Excepto un tipo. Permanecía de pie sobre la acera mirándonos. Tenía alrededor de cincuenta años, vestía traje y llevaba un portafolios. Parecía un gerente o un supervisor, y lo único que deseaba era quedarse allí de pie, gritándonos, mientras que Paul y yo ayudábamos al resto de las personas a salir del agujero.
—¡Un escándalo! ¡Esto es un escándalo! —gritaba—. ¡Aquí nadie está seguro! ¿Y a quién le importa? ¡Aquí todo se desmorona y a nadie le importa un bledo! ¡Todo el mundo pertenece a los sindicatos! Todo el mundo está en huelga, los maestros, los servicios de transporte, los policías, los basureros. Dinero, dinero, todos quieren más dinero y cuando trabajan ¿qué es lo que hacen, díganme? ¿Enseñan? ¡El metro es una amenaza, una amenaza! Los basureros ¿qué? ¡Miren las calles! Y ustedes los agentes, pidiendo dinero, y cuando se les necesita, ¿dónde están? Lo asaltan a uno en su apartamento, ¿y dónde están ustedes? Un drogadicto ataca a una mujer en plena calle, y ¿dónde están?, díganme, ¿dónde están?
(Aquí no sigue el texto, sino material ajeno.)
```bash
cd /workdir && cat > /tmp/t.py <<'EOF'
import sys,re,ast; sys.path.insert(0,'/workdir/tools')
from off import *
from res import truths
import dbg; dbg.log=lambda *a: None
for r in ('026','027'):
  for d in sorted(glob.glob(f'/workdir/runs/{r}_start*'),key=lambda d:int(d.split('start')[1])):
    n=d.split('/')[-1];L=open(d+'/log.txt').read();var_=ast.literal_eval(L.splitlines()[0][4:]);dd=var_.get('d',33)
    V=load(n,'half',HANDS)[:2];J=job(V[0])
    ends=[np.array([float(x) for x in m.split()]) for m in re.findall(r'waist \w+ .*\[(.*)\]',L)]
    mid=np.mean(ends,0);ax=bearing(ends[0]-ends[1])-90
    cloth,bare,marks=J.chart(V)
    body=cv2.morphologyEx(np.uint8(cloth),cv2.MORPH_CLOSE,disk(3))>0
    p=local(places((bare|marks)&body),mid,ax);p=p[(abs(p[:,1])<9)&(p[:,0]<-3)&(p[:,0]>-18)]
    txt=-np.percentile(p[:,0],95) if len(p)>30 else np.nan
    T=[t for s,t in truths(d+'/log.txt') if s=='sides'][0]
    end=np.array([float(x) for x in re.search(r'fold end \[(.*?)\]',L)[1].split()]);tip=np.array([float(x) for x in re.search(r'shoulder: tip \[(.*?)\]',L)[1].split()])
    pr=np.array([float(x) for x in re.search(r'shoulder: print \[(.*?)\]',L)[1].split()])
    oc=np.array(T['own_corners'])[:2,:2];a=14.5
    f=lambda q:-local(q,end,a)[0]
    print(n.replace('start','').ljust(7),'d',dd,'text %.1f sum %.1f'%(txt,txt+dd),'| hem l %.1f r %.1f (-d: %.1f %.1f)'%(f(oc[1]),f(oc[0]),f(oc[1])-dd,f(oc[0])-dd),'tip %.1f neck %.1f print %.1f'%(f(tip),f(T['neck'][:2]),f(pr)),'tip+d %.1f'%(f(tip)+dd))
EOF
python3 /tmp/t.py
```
Hasta ese momento no le habíamos hecho ningún caso; como si sus gritos formaran parte del ruido normal de la calle; lo que era cierto en parte. Pero cometió un error, se excedió. Se acercó a mí y me agarró por el codo, gritándome:
—¿Me está escuchando?
A mí nadie me manosea. Me volví y lo miré. Se quedó tan sorprendido que retrocedió un paso. Por fin la ciudad se había enterado de quién era. Le dije:
—Voy a llegar a la conclusión de que usted se cayó al subir la escalera y se rompió la nariz.
Le llevó un par de segundos entenderme y luego retrocedió otro paso, gritando:
—¡No le debe importar mucho conservar esa placa!
Estaba por decirle lo que podía hacer con la placa, dándole antes un puñetazo, pero el hombre seguía retrocediendo, prefería dejarle pasar. Me volví para ayudar a Paul con una anciana gorda que tenía problemas para subir. Pero seguí pensando en lo que el tipo me había dicho.